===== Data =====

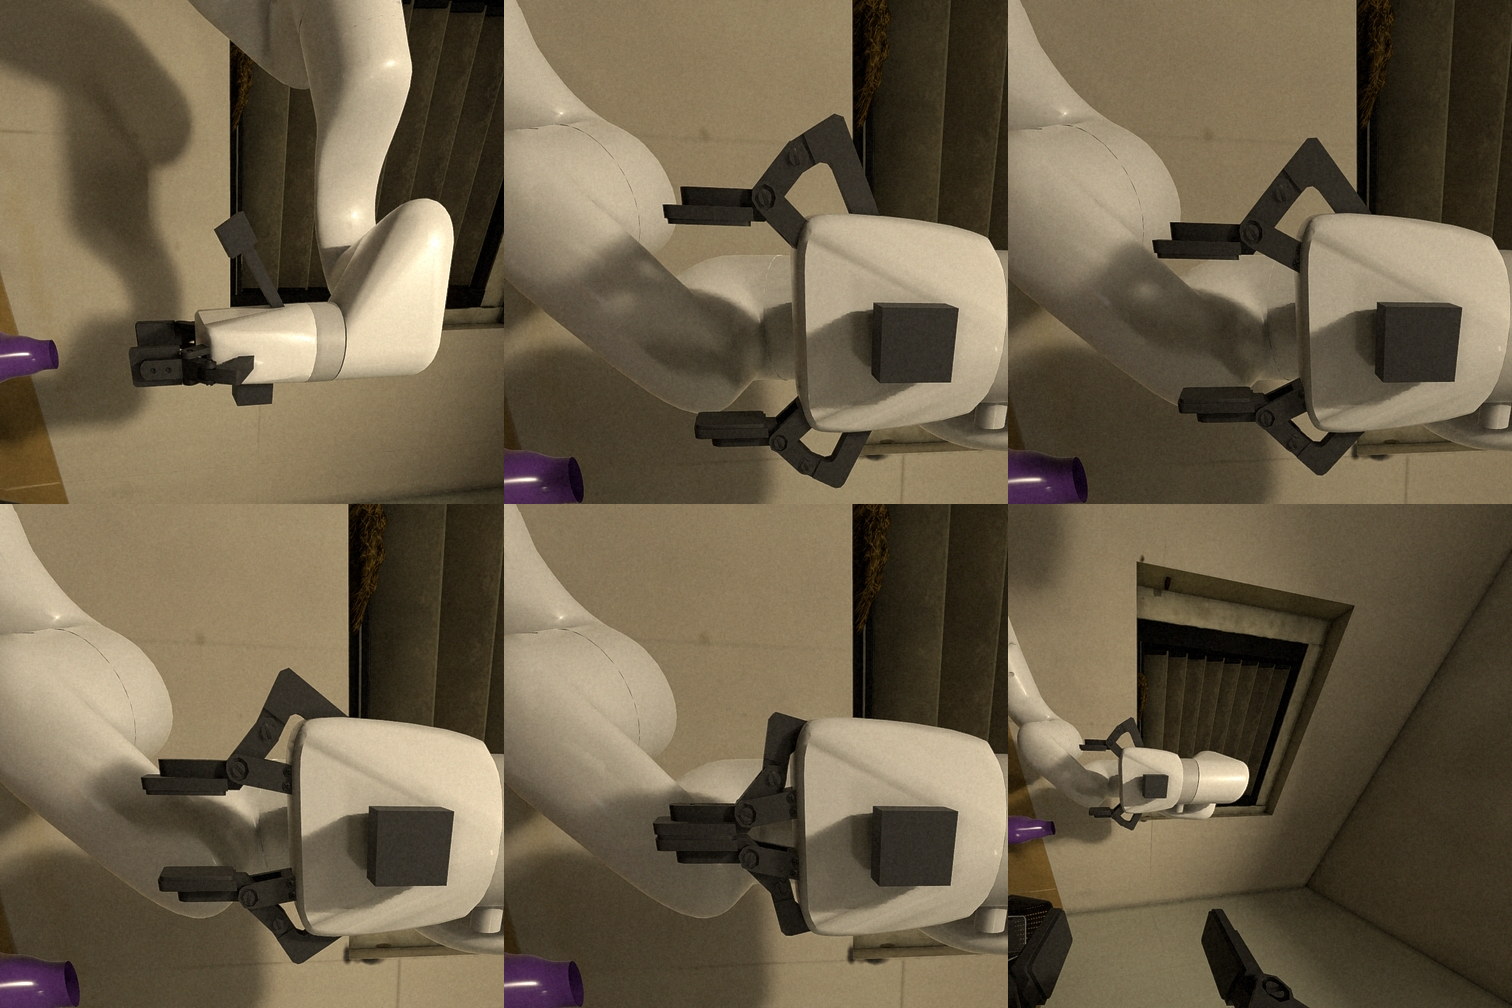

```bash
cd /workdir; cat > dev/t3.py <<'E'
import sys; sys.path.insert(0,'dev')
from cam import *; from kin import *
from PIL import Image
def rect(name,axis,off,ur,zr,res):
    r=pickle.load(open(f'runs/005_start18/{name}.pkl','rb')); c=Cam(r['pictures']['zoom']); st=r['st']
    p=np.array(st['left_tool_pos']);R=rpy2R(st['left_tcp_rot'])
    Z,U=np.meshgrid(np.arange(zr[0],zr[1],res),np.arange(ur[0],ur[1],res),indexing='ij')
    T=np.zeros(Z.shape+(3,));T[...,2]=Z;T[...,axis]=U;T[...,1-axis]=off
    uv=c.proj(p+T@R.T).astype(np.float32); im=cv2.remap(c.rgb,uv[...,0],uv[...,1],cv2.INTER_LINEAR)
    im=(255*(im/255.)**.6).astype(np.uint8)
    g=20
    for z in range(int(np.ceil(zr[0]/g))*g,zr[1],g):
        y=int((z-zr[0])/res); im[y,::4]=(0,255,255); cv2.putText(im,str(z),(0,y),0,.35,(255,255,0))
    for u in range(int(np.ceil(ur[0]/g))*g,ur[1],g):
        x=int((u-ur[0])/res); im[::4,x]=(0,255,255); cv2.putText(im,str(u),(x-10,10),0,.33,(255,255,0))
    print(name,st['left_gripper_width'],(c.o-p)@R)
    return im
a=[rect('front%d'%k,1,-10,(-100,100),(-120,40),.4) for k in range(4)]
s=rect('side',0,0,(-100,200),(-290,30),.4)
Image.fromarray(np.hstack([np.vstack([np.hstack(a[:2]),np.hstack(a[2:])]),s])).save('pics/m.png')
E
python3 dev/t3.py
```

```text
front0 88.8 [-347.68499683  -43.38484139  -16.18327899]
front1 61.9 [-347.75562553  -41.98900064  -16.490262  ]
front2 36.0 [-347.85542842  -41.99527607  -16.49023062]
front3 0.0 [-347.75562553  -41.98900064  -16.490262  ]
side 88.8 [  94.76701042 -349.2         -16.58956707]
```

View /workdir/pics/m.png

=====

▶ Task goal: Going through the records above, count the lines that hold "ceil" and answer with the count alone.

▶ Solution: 2